Proposed Master Theses - August 2004
The following list of Master Theses is related to the general domain of
Distributed Constraint
Processing. Our DisCSP group of graduate students is active and had
a weekly seminar all through this year (actually continuing in the
summer too). Material is available in the group's homepage http://www.cs.bgu.ac.il/~discsp
and includes papers by the group members on the topics below and
recent and relevant papers by others. The student will need to
read extensively on constraint
processing and
on distributed constraints or take my course "Constraints Processing".
Designing a
Concurrent version of Asynchronous Forward-Checking (AFC)
- Asynchronous forward-checking (AFC)
is an innovative search
algorithm on DisCSPs, that propagates assignments asynchronously. The
original design of AFC was
good enough to beat the ruling algorithm of
asynchronous backtracking (ABT).

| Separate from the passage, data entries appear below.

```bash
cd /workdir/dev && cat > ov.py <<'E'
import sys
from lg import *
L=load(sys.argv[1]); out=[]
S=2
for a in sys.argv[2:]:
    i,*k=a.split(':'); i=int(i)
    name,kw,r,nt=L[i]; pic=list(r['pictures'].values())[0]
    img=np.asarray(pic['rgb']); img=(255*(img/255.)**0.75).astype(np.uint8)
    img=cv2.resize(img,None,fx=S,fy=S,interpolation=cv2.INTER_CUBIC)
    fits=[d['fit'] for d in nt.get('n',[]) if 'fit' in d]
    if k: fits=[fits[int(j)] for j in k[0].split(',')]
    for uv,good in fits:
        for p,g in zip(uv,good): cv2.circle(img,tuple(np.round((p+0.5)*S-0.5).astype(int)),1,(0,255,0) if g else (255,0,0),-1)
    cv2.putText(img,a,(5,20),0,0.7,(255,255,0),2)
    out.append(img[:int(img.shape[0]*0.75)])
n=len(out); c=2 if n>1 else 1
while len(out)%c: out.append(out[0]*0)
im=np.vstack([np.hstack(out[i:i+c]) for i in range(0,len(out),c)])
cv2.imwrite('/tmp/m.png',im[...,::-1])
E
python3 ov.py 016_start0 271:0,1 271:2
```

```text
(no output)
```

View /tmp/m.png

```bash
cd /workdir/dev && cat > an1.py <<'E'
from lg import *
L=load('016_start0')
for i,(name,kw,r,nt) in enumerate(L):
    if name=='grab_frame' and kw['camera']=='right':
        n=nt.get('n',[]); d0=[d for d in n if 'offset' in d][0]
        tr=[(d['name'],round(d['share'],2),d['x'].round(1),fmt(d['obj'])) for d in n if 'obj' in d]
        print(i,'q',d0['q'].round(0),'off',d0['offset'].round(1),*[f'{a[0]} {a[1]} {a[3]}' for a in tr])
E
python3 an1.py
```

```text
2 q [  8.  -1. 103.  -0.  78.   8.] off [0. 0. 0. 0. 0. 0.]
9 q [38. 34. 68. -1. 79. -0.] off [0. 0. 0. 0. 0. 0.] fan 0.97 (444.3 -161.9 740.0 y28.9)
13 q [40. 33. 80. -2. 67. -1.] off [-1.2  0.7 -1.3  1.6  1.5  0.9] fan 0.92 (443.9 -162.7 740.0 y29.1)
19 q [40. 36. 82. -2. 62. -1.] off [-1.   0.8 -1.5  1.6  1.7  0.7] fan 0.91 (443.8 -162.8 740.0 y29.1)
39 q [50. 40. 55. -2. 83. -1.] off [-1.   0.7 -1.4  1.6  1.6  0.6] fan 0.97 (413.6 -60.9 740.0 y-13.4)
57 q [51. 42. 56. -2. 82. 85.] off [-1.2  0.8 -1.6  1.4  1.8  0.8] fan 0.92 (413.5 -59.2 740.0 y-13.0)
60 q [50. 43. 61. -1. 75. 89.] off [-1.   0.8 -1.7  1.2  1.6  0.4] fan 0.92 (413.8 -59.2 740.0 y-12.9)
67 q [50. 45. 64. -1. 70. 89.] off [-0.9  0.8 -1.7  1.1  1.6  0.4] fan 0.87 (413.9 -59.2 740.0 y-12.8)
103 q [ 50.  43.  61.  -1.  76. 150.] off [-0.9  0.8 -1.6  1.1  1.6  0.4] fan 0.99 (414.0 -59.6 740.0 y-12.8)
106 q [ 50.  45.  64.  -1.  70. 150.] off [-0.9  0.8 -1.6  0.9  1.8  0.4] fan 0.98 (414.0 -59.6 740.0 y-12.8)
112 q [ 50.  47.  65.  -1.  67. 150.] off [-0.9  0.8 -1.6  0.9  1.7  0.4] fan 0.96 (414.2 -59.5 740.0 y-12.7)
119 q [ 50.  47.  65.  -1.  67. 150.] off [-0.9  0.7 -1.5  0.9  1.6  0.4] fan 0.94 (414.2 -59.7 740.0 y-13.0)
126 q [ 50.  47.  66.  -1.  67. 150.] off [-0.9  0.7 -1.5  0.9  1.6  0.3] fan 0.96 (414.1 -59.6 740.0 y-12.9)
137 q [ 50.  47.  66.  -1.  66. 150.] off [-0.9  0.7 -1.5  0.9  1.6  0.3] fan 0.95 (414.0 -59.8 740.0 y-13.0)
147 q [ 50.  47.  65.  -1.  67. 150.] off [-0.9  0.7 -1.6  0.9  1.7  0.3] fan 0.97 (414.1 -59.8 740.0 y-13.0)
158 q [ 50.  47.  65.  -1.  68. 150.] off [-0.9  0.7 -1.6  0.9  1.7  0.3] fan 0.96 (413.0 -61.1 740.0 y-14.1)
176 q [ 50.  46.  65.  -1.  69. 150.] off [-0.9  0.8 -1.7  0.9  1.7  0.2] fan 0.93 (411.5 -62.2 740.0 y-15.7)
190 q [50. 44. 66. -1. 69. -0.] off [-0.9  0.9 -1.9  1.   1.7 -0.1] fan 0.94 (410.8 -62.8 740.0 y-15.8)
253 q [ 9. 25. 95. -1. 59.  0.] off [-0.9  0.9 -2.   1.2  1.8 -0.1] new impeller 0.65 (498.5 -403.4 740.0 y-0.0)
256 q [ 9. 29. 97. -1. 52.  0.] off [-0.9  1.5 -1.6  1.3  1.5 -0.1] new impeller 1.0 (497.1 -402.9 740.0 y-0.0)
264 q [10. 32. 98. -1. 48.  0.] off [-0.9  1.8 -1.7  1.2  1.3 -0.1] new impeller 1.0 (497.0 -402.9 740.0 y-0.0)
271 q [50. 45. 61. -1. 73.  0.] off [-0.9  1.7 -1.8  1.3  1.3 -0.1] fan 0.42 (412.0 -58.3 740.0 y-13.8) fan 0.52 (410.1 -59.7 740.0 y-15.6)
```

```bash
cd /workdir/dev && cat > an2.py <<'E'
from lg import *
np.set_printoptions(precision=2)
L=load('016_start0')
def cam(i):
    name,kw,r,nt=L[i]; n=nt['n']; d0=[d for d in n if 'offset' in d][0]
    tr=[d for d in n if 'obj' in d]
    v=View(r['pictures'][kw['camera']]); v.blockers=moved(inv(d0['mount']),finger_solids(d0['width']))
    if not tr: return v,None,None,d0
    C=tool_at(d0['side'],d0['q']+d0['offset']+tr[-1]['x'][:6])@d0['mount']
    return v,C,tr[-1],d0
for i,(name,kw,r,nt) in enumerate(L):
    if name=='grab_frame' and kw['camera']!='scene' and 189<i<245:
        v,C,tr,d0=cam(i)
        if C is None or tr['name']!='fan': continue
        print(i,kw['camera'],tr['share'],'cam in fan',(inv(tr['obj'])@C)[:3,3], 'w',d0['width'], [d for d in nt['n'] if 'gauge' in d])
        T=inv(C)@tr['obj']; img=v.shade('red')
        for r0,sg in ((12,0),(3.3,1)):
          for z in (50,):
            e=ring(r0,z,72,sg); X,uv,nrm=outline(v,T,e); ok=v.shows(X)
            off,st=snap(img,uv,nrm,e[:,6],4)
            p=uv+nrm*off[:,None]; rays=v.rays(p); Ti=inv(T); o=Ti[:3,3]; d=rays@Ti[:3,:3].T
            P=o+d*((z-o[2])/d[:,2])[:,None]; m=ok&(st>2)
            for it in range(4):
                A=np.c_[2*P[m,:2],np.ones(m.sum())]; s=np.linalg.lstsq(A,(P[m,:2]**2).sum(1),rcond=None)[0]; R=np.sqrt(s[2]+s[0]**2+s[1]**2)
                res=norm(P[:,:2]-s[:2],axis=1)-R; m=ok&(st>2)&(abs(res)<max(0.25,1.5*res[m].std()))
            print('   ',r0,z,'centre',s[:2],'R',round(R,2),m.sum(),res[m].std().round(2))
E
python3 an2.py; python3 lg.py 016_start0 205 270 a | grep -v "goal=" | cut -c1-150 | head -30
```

The core of the thesis consists of
three topics:
- Design a concurrent version of AFC, that uses dynamic splits of
the search space combined with a smart heuristic.
- Experiment with heuristics for triggering splits and with the
impact of message delays on Conc_AFC,
comparing to ABT and to ConcDB.
- Construct theoretical (worst-case) evaluation measures for AFC
etc. and compute them - total number of messages; etc.
Distributed
Local Search for DisCSPs
- Local search (or stochastic search) is very common for
solving complex optimization (or satisfaction) problems. It is
commonly used for solving large CSPs or real world timetabling
problems. For the distributed constraints satisfaction problem
(DisCSP), very few versions of local search have been proposed . The
common feature of existing distributed local search algorithms is
their synchronization. In order to make decisions about improving
moves they all need to work in coordinated steps. The central
problem in this thesis is to construct an asynchronous local search
algorithm for DisCSPs. Roie and me have a couple of ideas that seem
right and have to designed into a well behaved algorithm. This topic
leads naturally into questions of distributed optimization and
competition with existing complete DCOP algorithms.
There is a natural domain for evaluating distributed optimization
algorithms - SensorCSP. A family of distributed problems in which
sensor/agents have to track targets in a distributed (but cooperative)
way. A simulator of SensorCSP, or another interesting, large,
real-world problem will have to be designed and constructed. All
algorithmic ideas will be compared to existing local search algorithms
on this family of problems.
SensorCSP
and Sensor Networks
Sensor networks are attracting a lot of general attention in
distributed computing. A specific problem of sensor network that was
proposed for DisCSP modeling and study has resulted in the SensorCSP
model. Very few DisCSP search algorithms have been implemented for
SensorCSP, let alone evaluated. A central challenge is to widen the
scope of SensorCSP, to a general sensor network distributed search
problem. The range of problems is wide. From detection (i.e. the
existing SensorCSP), to navigation and exploration. This thesis will
start from a survey of Sensor Networks literature and from there it
will construct the search problem at its center.